Se os pais conseguissem ter os filhos entretidos, poderiam dedicar-se a jogar um jogo de salão muito popular. Era jogado sobre um tabuleiro de madeira decorado com casas quadradas, fichas e dados. Na verdade, havia diversas modalidades em função do número de casas ou buracos do tabuleiro.

Existia o jogo da serpente (conhecido no Egipto como mehen), o das vinte casas (conhecido actualmente como “Jogo de Ur”), o das trinta casas (conhecido no Egipto como senet) e o dos 58 buracos. Na Mesopotâmia, o mais popular era o jogo das vinte casas, que está documentado desde a I dinastia de Ur (2600-2400 a.C.).

Um jogo muito popular era jogado sobre um tabuleiro de madeira decorado com casas quadradas, fichas e dados. 

Embora se conservem imagens de casais jogando estes jogos, não sabemos ao certo como a partida decorria. Tudo o que sabemos deriva de uma tabuinha cuneiforme fragmentada do Período Selêucida (177 a.C.), conservada no Museu Britânico, que explica que o jogo das 20 casas consistia numa corrida, na qual dois jogadores participavam com cinco fichas cada um. O objectivo era chegar ao fim do tabuleiro. Os jogadores deslocavam-se em função dos dados, com um adversário a tentar travar o avanço do outro.

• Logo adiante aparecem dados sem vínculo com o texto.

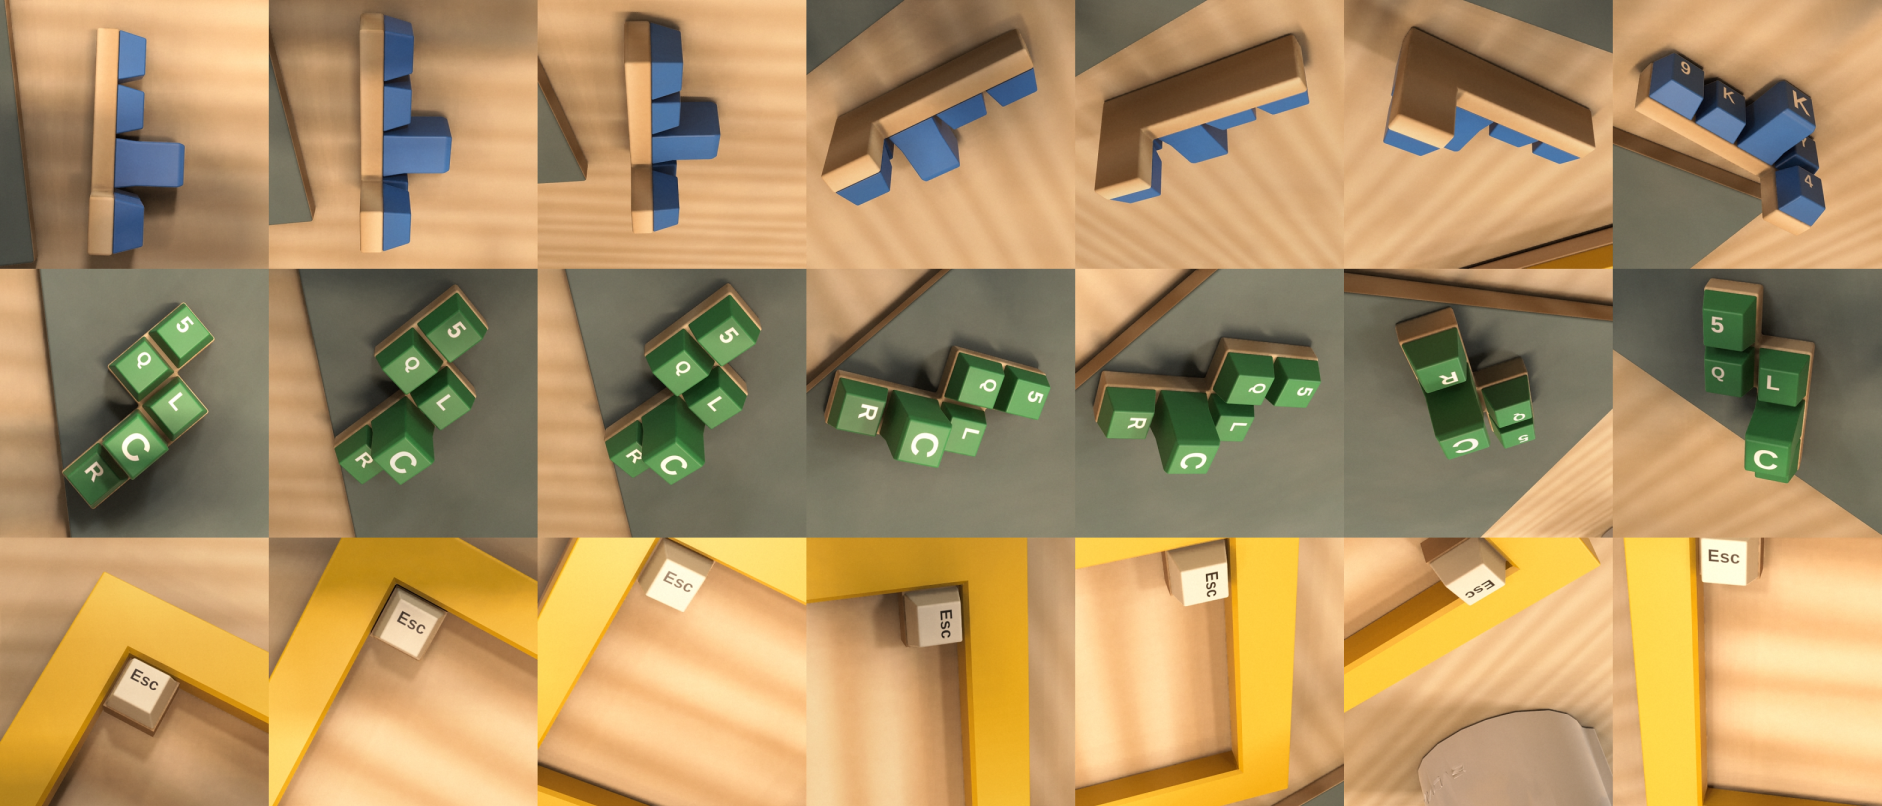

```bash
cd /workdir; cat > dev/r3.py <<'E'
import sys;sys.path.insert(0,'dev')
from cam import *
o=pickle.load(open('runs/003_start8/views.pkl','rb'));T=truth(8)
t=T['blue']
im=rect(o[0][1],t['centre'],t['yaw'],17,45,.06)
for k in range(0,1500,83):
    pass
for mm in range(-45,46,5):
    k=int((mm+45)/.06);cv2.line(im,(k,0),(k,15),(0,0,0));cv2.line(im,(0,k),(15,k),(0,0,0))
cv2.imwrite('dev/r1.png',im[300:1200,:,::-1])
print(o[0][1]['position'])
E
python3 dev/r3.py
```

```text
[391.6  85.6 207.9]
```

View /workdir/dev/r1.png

Tabuleiro de jogo da época suméria descoberto nos túmulos reais de Ur. Museu Britânico, Londres.
Domínio Público

Tabuleiro de jogo da época suméria descoberto nos túmulos reais de Ur. Museu Britânico, Londres.

A tabuinha também especifica os nomes e o número de fichas e indica que as cinco casas decoradas com uma roseta davam, aparentemente, sorte se a ficha caísse numa delas. No entanto, desconhecem-se as regras do jogo, por isso não sabemos como as fichas se deslocavam. Talvez se parecesse com o gamão, um dos jogos mais populares em todo o Próximo Oriente na actualidade e que é, sem dúvida, descendente directo dos jogos de tabuleiro mesopotâmicos.

MÚSICA, DANÇA E LUTA

Também havia muitas oportunidades de diversão fora de casa, embora não restem registos arqueológicos ou documentais da maioria delas. Num passeio pela cidade, a nossa família depara-se com um grupo de pessoas reunidas num círculo que lhe chama a atenção. No centro, acrobatas demonstram as suas habilidades e dançarinos mexem-se ao som de uma música tocada por liras, harpas, tambores e flautas. Trata-se de um espectáculo muito parecido com o que poderia acontecer durante um rito religioso ou até um funeral. Só o contexto e o tipo de música seriam diferentes.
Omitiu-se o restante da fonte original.